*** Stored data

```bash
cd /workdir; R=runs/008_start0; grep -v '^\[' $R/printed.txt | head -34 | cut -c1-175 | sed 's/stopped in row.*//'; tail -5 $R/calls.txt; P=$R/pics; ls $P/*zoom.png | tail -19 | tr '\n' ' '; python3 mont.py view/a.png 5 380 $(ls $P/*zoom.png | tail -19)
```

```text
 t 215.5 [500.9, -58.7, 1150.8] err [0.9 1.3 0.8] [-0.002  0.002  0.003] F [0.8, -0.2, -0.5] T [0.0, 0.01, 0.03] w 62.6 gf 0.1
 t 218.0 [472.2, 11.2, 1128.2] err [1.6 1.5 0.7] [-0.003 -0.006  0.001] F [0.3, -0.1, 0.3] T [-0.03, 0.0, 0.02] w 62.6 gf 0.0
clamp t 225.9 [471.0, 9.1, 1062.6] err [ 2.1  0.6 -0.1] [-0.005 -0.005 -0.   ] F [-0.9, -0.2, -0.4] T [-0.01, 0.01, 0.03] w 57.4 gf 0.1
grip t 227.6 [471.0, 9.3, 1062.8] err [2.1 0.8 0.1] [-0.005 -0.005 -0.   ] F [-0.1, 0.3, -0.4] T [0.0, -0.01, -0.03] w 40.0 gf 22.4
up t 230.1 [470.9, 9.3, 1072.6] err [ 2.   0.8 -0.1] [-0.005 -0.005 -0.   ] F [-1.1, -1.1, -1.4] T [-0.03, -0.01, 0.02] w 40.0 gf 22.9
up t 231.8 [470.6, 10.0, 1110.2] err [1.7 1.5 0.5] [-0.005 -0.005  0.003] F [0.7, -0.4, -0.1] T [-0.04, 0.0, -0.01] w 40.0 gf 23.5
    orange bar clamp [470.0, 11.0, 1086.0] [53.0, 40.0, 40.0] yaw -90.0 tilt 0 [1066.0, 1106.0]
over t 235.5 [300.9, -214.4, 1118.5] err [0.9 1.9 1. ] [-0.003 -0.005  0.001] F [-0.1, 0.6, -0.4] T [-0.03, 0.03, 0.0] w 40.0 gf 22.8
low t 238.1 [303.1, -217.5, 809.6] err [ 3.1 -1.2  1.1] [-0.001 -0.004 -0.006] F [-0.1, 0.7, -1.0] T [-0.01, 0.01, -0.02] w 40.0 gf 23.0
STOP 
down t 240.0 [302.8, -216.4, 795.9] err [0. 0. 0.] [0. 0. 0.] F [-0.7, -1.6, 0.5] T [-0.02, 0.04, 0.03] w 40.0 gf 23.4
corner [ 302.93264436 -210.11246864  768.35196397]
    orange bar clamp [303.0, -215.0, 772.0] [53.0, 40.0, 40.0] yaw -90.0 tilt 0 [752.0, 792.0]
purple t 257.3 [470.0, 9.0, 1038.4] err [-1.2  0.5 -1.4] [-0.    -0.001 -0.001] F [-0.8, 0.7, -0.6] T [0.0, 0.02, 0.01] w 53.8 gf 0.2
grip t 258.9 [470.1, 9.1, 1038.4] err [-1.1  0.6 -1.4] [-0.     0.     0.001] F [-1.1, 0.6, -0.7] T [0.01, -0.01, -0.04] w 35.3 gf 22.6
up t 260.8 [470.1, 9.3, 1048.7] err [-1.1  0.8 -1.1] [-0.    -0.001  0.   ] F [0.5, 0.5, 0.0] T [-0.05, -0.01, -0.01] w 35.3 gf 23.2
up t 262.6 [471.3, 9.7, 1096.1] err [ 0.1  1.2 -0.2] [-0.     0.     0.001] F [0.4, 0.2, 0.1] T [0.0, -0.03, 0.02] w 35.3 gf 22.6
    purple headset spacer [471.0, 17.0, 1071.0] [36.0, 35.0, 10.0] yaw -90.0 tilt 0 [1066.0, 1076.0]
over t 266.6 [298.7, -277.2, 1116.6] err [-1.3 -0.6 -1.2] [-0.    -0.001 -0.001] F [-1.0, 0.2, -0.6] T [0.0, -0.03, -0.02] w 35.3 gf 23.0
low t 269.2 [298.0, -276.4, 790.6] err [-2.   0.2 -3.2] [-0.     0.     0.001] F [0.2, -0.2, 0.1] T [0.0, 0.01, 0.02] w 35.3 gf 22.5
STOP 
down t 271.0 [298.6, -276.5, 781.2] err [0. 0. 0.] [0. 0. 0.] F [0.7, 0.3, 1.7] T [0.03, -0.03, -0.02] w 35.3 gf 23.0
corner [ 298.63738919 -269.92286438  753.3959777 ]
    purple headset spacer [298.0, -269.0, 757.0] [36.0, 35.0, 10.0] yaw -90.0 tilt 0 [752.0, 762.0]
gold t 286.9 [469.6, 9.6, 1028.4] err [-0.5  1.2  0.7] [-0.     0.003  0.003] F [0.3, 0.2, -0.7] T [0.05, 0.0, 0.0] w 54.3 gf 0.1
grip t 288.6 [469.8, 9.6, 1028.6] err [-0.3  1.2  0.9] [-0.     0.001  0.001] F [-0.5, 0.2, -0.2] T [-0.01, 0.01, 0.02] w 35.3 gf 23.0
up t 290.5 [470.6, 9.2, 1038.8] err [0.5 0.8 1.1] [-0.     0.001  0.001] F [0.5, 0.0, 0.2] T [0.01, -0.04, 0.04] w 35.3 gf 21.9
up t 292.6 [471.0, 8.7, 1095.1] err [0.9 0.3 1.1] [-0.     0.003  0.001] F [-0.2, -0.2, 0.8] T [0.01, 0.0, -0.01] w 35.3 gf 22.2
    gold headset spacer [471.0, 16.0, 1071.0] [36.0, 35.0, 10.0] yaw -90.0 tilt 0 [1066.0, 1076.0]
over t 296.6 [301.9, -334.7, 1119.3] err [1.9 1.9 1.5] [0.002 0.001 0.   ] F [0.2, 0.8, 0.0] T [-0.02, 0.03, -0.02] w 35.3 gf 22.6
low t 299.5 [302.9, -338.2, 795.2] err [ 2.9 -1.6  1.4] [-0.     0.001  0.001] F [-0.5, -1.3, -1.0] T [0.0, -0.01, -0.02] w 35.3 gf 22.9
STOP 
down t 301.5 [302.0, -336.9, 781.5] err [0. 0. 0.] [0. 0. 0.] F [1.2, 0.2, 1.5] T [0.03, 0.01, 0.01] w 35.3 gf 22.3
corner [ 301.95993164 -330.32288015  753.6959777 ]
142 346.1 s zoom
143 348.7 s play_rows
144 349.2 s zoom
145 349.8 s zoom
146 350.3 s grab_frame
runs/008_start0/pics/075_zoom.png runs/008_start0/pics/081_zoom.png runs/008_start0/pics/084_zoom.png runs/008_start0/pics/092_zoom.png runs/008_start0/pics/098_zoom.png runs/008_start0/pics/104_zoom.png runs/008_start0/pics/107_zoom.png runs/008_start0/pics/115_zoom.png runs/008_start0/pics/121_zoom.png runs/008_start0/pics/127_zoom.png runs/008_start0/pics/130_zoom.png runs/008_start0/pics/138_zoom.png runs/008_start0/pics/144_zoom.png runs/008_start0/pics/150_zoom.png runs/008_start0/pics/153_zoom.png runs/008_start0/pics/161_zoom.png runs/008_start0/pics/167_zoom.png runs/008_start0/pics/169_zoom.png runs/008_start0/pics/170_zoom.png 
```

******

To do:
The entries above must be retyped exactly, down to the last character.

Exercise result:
```bash
cd /workdir; R=runs/008_start0; grep -v '^\[' $R/printed.txt | head -34 | cut -c1-175 | sed 's/stopped in row.*//'; tail -5 $R/calls.txt; P=$R/pics; ls $P/*zoom.png | tail -19 | tr '\n' ' '; python3 mont.py view/a.png 5 380 $(ls $P/*zoom.png | tail -19)
```

```text
 t 215.5 [500.9, -58.7, 1150.8] err [0.9 1.3 0.8] [-0.002  0.002  0.003] F [0.8, -0.2, -0.5] T [0.0, 0.01, 0.03] w 62.6 gf 0.1
 t 218.0 [472.2, 11.2, 1128.2] err [1.6 1.5 0.7] [-0.003 -0.006  0.001] F [0.3, -0.1, 0.3] T [-0.03, 0.0, 0.02] w 62.6 gf 0.0
clamp t 225.9 [471.0, 9.1, 1062.6] err [ 2.1  0.6 -0.1] [-0.005 -0.005 -0.   ] F [-0.9, -0.2, -0.4] T [-0.01, 0.01, 0.03] w 57.4 gf 0.1
grip t 227.6 [471.0, 9.3, 1062.8] err [2.1 0.8 0.1] [-0.005 -0.005 -0.   ] F [-0.1, 0.3, -0.4] T [0.0, -0.01, -0.03] w 40.0 gf 22.4
up t 230.1 [470.9, 9.3, 1072.6] err [ 2.   0.8 -0.1] [-0.005 -0.005 -0.   ] F [-1.1, -1.1, -1.4] T [-0.03, -0.01, 0.02] w 40.0 gf 22.9
up t 231.8 [470.6, 10.0, 1110.2] err [1.7 1.5 0.5] [-0.005 -0.005  0.003] F [0.7, -0.4, -0.1] T [-0.04, 0.0, -0.01] w 40.0 gf 23.5
    orange bar clamp [470.0, 11.0, 1086.0] [53.0, 40.0, 40.0] yaw -90.0 tilt 0 [1066.0, 1106.0]
over t 235.5 [300.9, -214.4, 1118.5] err [0.9 1.9 1. ] [-0.003 -0.005  0.001] F [-0.1, 0.6, -0.4] T [-0.03, 0.03, 0.0] w 40.0 gf 22.8
low t 238.1 [303.1, -217.5, 809.6] err [ 3.1 -1.2  1.1] [-0.001 -0.004 -0.006] F [-0.1, 0.7, -1.0] T [-0.01, 0.01, -0.02] w 40.0 gf 23.0
STOP 
down t 240.0 [302.8, -216.4, 795.9] err [0. 0. 0.] [0. 0. 0.] F [-0.7, -1.6, 0.5] T [-0.02, 0.04, 0.03] w 40.0 gf 23.4
corner [ 302.93264436 -210.11246864  768.35196397]
    orange bar clamp [303.0, -215.0, 772.0] [53.0, 40.0, 40.0] yaw -90.0 tilt 0 [752.0, 792.0]
purple t 257.3 [470.0, 9.0, 1038.4] err [-1.2  0.5 -1.4] [-0.    -0.001 -0.001] F [-0.8, 0.7, -0.6] T [0.0, 0.02, 0.01] w 53.8 gf 0.2
grip t 258.9 [470.1, 9.1, 1038.4] err [-1.1  0.6 -1.4] [-0.     0.     0.001] F [-1.1, 0.6, -0.7] T [0.01, -0.01, -0.04] w 35.3 gf 22.6
up t 260.8 [470.1, 9.3, 1048.7] err [-1.1  0.8 -1.1] [-0.    -0.001  0.   ] F [0.5, 0.5, 0.0] T [-0.05, -0.01, -0.01] w 35.3 gf 23.2
up t 262.6 [471.3, 9.7, 1096.1] err [ 0.1  1.2 -0.2] [-0.     0.     0.001] F [0.4, 0.2, 0.1] T [0.0, -0.03, 0.02] w 35.3 gf 22.6
    purple headset spacer [471.0, 17.0, 1071.0] [36.0, 35.0, 10.0] yaw -90.0 tilt 0 [1066.0, 1076.0]
over t 266.6 [298.7, -277.2, 1116.6] err [-1.3 -0.6 -1.2] [-0.    -0.001 -0.001] F [-1.0, 0.2, -0.6] T [0.0, -0.03, -0.02] w 35.3 gf 23.0
low t 269.2 [298.0, -276.4, 790.6] err [-2.   0.2 -3.2] [-0.     0.     0.001] F [0.2, -0.2, 0.1] T [0.0, 0.01, 0.02] w 35.3 gf 22.5
STOP 
down t 271.0 [298.6, -276.5, 781.2] err [0. 0. 0.] [0. 0. 0.] F [0.7, 0.3, 1.7] T [0.03, -0.03, -0.02] w 35.3 gf 23.0
corner [ 298.63738919 -269.92286438  753.3959777 ]
    purple headset spacer [298.0, -269.0, 757.0] [36.0, 35.0, 10.0] yaw -90.0 tilt 0 [752.0, 762.0]
gold t 286.9 [469.6, 9.6, 1028.4] err [-0.5  1.2  0.7] [-0.     0.003  0.003] F [0.3, 0.2, -0.7] T [0.05, 0.0, 0.0] w 54.3 gf 0.1
grip t 288.6 [469.8, 9.6, 1028.6] err [-0.3  1.2  0.9] [-0.     0.001  0.001] F [-0.5, 0.2, -0.2] T [-0.01, 0.01, 0.02] w 35.3 gf 23.0
up t 290.5 [470.6, 9.2, 1038.8] err [0.5 0.8 1.1] [-0.     0.001  0.001] F [0.5, 0.0, 0.2] T [0.01, -0.04, 0.04] w 35.3 gf 21.9
up t 292.6 [471.0, 8.7, 1095.1] err [0.9 0.3 1.1] [-0.     0.003  0.001] F [-0.2, -0.2, 0.8] T [0.01, 0.0, -0.01] w 35.3 gf 22.2
    gold headset spacer [471.0, 16.0, 1071.0] [36.0, 35.0, 10.0] yaw -90.0 tilt 0 [1066.0, 1076.0]
over t 296.6 [301.9, -334.7, 1119.3] err [1.9 1.9 1.5] [0.002 0.001 0.   ] F [0.2, 0.8, 0.0] T [-0.02, 0.03, -0.02] w 35.3 gf 22.6
low t 299.5 [302.9, -338.2, 795.2] err [ 2.9 -1.6  1.4] [-0.     0.001  0.001] F [-0.5, -1.3, -1.0] T [0.0, -0.01, -0.02] w 35.3 gf 22.9
STOP 
down t 301.5 [302.0, -336.9, 781.5] err [0. 0. 0.] [0. 0. 0.] F [1.2, 0.2, 1.5] T [0.03, 0.01, 0.01] w 35.3 gf 22.3
corner [ 301.95993164 -330.32288015  753.6959777 ]
142 346.1 s zoom
143 348.7 s play_rows
144 349.2 s zoom
145 349.8 s zoom
146 350.3 s grab_frame
runs/008_start0/pics/075_zoom.png runs/008_start0/pics/081_zoom.png runs/008_start0/pics/084_zoom.png runs/008_start0/pics/092_zoom.png runs/008_start0/pics/098_zoom.png runs/008_start0/pics/104_zoom.png runs/008_start0/pics/107_zoom.png runs/008_start0/pics/115_zoom.png runs/008_start0/pics/121_zoom.png runs/008_start0/pics/127_zoom.png runs/008_start0/pics/130_zoom.png runs/008_start0/pics/138_zoom.png runs/008_start0/pics/144_zoom.png runs/008_start0/pics/150_zoom.png runs/008_start0/pics/153_zoom.png runs/008_start0/pics/161_zoom.png runs/008_start0/pics/167_zoom.png runs/008_start0/pics/169_zoom.png runs/008_start0/pics/170_zoom.png 
```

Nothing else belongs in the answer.